Perhaps it may just be me and the particular people I follow via Twitter, but my obsessive tweeting has unearthed far too many misogynistic postings lately, stuff that we were supposed to have left behind us in this country but clearly haven’t yet. I’m having some trouble dating this particular spate of insanity over men’s and women’s roles in society…perhaps it goes back to this past bunch of national elections…or the Makers documentary on women in recent history, the third part of which I still can’t bring myself to watch…
…or all this talk about “leaning in,” which you, too, can do in a circle with the right materials, but only if you’ve socked away a lot of dough to get your own personal staff to help with things like child care:
How much do you have to spend on household help to replace a traditional at-home mom—someone to do the schlepping, cooking, cleaning, child care, and laundry? About $96,261, according to Investopedia.
In all of the voluminous ink that has been spilled on Sheryl Sandberg’s new book, and on women and the barriers they face in cracking the glass ceiling, no one is saying what is glaringly obvious to anyone thinking about how to have a big career and a family: start saving for the army of help you’ll need to pull it off. In other words, a nanny, a housekeeper, and a baby nurse.
This is no longer some bourgeois luxury; it’s a necessity given the lack of affordable child-care options and the reality that men have not picked up much of the slack at home (whether because they are burning the midnight oil at their own work, or because they prefer to watch football with the guys).
All of which, when one cannot afford to lean in despite the stunning amount of talent and hard work one has exhibited, results in the decision I and many of my fellow women have had to make out of necessity and NOT of true choice: to stay at home with the kids instead of essentially working to pay just enough for child care and little else. You’ll have to excuse me when I post the following links for your perusal; I’ve read only one of them all the way through. Guess which one and you’ll win a Twitter follow from lil’ ol’ me.
- The Retro Wife, in which feminism is somehow still affirmed even when the woman goes right back into the place where patriarchy says she’s gotta go. Someone tell me please how that works – does said woman not go quietly? Is there a message of protest every day in the kids’ & husbands’ lunch boxes? I’m still trying to figure this out.
- Turnabout is fair play, and Ruth Fowler’s The Retro Husband makes the most of it. So smarmy & darkly humorous, I wish I could really belly laugh over it. I must instead be content with a knowing, wistful guffaw.

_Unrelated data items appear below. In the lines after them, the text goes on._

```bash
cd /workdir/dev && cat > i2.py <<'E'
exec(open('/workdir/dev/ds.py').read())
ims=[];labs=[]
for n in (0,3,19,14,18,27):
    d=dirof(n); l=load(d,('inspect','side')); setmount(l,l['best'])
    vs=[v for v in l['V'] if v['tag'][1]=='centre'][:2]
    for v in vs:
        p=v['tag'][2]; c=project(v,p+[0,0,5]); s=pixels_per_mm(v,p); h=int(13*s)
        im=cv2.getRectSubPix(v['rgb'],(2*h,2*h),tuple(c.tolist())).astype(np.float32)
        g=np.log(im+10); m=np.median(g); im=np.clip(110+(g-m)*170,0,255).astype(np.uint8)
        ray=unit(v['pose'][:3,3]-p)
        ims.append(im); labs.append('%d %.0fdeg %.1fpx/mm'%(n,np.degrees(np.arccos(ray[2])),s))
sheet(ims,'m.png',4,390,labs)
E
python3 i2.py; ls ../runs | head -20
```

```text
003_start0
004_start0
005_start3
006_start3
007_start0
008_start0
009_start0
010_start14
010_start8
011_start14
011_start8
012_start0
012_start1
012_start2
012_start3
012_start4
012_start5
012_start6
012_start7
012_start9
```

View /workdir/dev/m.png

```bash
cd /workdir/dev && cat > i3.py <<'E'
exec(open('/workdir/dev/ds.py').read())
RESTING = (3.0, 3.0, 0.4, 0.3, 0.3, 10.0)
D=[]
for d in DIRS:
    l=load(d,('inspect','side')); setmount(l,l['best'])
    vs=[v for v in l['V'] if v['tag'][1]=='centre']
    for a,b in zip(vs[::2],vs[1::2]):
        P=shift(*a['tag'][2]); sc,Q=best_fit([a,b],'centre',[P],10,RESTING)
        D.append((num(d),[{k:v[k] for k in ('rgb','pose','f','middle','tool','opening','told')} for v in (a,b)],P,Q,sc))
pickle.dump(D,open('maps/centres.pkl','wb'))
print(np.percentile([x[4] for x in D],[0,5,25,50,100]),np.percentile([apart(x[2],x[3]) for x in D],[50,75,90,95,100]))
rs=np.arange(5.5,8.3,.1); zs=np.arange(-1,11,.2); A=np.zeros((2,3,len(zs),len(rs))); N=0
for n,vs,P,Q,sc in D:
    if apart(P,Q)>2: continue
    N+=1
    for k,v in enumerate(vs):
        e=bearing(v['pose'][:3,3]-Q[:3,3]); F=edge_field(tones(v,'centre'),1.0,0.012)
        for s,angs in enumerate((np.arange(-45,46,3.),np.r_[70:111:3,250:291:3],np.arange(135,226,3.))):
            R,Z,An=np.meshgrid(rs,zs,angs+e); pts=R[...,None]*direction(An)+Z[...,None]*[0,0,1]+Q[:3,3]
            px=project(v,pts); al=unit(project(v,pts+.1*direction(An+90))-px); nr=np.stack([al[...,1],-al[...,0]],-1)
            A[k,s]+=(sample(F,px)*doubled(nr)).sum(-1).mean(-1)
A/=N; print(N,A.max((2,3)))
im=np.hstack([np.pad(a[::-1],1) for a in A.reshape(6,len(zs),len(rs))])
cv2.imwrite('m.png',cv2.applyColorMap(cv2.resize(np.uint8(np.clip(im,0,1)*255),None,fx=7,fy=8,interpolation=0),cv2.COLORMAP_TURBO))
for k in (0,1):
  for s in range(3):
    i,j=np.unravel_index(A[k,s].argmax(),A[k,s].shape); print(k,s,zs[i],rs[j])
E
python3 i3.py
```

And then a tempest in an oven comes down the virtual pike with rocket scientist Yvonne Brill’s obituary in the New York Times:
A New York Times obituary for Yvonne Brill, a rocket scientist and inventor of a propulsion system that helped keep communication satellites in orbit, sparkedcontroversy over the weekend, as writer Douglas Martin led not with Brill’s notable scientific achievements but with the fact that she “made a mean beef stroganoff.”
After a number of complaints on Twitter — and the agreement of the Times’ Public Editor Margaret Sullivan — the opening of Brill’s obituary was altered and the stroganoff line scrubbed. But the new opening sentence provides only the tiniest improvement — it rightly acknowledges Brill’s role as a brilliant rocket scientist up front, but it does so in the same breath and sentence in which she is commended for being a dutiful wife and dedicated, flexible mother: “She was a brilliant rocket scientist who followed her husband from job to job and took eight years off from work to raise three children. ‘The world’s best mom,’ her son Matthew said.”
In contrast, recently deceased film critic Roger Ebert did write a cookbook, but it is mentioned in passing in his many obituaries - and certainly not as a defining element of his life right off the bat, though he dearly loved his wife Chaz and his stepchildren and step-grandchildren and had himself described that love as a transformative force in his life. It just wasn’t deemed by the media to be as defining a role in Ebert’s life as it apparently was in Brill’s.
I wish I could say all of this was new and startling, but it’s the same ol’ same ol’ since well before my time. All of us, women AND men, keep juggling with sexism in our lives. In the movies. In who gets called first when there’s a family emergency. In who should be leaning in – or leaning out, as the case may be. In what we do or do NOT do to help when women start families.
April 9 is Equal Pay Day, calling attention to the fact that women still earn approximately 1/4 less than men do. Why April 9? It represents the time a woman has to work to earn what a man got in all 365 days of 2012 – a year and a little over three months. A suggestion by economics professor Anne York is that the household tasks be split more equitably than they have been to help achieve greater awareness for all and, through both the equal pay and household work time measurements, this will achieve the equality we all crave.
It takes far more than that. It takes our fully recognizing that men are just as capable as women as being child-rearers, nurturers, and caregivers, and that it is just as important as women being successful in traditionally-male roles. It takes all of us making conscious choices to not give in to the stereotypes and to act accordingly.
We’re not there yet…and at the rate we’re going, we may not get there in my lifetime. But I sure hope it’ll happen in this century. And I certainly wish I didn’t have to keep setting my expectations so damned low.